4. The pressures arise from the need to change from an accounting system designed to provide information to government for planning purposes to a system that is capable of providing useful information for economic decision making. China has expressed a commitment to adopt IFRSs. This is particularly important to China because of the requirement under WTO membership and the need to attract foreign investment. The ultimate objective of accounting regulation is to achieve a high level of compliance with the mandated reporting standards. This requires an adequate number of professionals who are willing and able to implement the standards. However, the accounting profession in China is still at the early stage of development, and a lack of skilled professionals will create problems for regulators. IFRSs are based on western cultural values. Some of the concepts that are fundamental to IFRSs, such as true and fair view or fair presentation and transparency, may not be clearly understood by Chinese accountants.

5. One of the distinct Japanese cultural values is collectivism or group consciousness. This has directly affected the Japanese attitude towards external auditors and the audit function. Prior to the American occupation of Japan after the Second World War, there was no external auditing profession. When it was introduced in 1949, Japanese corporations often considered it as unnecessary. Because of the cultural value orientation of not trusting someone from outside the group, independent auditors had difficulty being accepted by clients.

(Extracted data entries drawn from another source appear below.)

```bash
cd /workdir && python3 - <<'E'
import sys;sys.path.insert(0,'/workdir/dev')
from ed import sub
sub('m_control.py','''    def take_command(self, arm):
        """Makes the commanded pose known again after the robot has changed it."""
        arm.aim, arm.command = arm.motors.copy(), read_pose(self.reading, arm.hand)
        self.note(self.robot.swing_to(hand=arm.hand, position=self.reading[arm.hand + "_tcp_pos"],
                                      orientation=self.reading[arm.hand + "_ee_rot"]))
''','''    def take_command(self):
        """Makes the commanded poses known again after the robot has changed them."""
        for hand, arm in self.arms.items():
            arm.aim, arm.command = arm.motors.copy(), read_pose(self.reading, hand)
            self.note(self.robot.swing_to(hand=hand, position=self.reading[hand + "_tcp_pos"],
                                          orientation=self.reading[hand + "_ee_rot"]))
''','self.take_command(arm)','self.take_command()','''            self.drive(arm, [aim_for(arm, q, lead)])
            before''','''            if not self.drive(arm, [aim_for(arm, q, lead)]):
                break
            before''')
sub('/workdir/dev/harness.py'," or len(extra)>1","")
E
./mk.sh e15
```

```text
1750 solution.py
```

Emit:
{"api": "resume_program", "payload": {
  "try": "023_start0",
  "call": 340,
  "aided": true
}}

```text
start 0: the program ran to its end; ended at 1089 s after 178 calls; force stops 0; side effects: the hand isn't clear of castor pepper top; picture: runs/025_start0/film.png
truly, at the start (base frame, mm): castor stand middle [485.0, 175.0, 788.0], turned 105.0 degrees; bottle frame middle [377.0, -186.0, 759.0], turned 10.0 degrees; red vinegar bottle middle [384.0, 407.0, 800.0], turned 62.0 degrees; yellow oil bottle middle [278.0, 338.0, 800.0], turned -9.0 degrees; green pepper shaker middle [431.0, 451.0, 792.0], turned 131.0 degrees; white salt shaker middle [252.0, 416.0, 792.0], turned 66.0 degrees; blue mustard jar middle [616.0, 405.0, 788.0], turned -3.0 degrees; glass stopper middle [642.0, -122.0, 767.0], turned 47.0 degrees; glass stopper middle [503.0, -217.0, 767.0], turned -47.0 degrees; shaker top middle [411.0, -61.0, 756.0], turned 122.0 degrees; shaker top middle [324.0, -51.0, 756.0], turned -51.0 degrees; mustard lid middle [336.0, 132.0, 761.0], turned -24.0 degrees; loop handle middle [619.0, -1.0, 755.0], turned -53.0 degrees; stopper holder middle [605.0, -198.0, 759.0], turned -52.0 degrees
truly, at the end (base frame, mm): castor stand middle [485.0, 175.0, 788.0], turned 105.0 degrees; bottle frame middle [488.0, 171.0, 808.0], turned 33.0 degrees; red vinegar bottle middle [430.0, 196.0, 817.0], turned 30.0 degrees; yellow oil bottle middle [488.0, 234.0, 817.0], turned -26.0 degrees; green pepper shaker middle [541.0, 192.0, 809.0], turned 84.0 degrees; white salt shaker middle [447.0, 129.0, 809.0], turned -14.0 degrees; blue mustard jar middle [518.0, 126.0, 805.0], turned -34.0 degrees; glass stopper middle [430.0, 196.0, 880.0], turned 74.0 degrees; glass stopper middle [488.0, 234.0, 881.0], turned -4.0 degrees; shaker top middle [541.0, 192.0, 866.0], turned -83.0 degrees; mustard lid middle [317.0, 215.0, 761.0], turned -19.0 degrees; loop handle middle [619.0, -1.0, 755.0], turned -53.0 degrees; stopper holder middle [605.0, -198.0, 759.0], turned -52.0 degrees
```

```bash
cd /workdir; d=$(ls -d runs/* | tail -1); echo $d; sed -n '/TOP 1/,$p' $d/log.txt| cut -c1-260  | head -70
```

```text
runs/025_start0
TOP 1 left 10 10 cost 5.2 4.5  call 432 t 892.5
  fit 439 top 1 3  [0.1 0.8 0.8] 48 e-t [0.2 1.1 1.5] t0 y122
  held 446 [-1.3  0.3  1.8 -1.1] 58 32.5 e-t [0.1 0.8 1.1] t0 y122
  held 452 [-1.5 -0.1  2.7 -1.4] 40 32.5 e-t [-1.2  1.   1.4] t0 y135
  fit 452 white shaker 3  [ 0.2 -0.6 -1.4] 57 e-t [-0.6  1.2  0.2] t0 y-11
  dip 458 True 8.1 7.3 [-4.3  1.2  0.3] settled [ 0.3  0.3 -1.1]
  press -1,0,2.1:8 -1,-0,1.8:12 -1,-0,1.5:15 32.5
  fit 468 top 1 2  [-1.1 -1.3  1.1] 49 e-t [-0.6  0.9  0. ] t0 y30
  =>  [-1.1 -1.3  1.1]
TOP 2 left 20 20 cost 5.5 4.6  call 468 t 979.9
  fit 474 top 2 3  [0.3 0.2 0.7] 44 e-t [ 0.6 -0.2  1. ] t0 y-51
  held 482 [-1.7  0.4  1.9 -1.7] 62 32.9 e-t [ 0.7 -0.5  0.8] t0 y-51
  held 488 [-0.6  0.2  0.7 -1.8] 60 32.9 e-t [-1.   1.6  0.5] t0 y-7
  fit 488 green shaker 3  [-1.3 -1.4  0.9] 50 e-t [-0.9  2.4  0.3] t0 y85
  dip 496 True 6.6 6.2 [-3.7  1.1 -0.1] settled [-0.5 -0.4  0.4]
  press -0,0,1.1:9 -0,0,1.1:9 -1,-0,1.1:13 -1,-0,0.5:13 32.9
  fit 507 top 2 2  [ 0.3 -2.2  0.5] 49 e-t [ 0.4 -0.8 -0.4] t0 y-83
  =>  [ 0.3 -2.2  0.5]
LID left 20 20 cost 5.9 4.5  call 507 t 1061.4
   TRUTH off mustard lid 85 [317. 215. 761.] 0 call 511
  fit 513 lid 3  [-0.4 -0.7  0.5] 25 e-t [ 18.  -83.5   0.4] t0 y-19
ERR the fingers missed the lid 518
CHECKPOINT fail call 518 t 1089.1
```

6. In the 1990s, Japanese companies were compelled to seek finance from overseas markets due to various reasons, such as large scale losses among Japanese banks and other companies, and the collapse of Japanese asset prices. However, the financial reporting standards used by Japanese companies were criticized for their failure to produce information in a transparent manner. In the mid-1990s the Japanese government initiated a program of financial reform, which included a series of major changes aimed at aligning Japanese financial reporting regulations with internationally acceptable standards. The term “Accounting Big Bang” was used to describe this reform program because of the magnitude of the changes involved.

7. The principle of prudence is firmly established in the German law mainly because of theheavy losses suffered by creditors of German companies during the Great Depression in the late 1920s and early 1930s. The accounting system at the time allowed companiesto revalue assets as they wished, and was blamed for the losses as it failed to protect the creditors from becoming victims of companies, which adopted highly optimistic methods to value their assets. The objective of establishing the principle of prudence in the 1937StockCorporations Law was to ensure that the events of the 1920s and 1930s would not happen again. This is reflected in the strict adherence to the use of historical cost for measuring asset values.

8. In Germany, tax law has a strong influence on accounting and financial reporting. The reason for this link between taxation and financial reporting is historical. When corporate income taxation was introduced in Germany in 1874, the requirement for annual accounting had already been codified in the Commercial Code in 1862. It was convenient to link corporate income taxation to existing financial statements.

9.There are two main external factors that have influenced financial reporting in Germany in recent years. They are, EU Directives and the forces of globalization. The 1985 Accounting Act implemented the Fourth, Seventh, and Eighth Directives and transformed them into German Commercial Law. The EU’s decision to adopt IFRSs from January 1 2005, was in recognition of the global trends in financial reporting. Even before the EU’s decision, large German companies like Daimler-Chrysler that had their shares listed on foreign stock exchanges were already using internally acceptable accounting standards.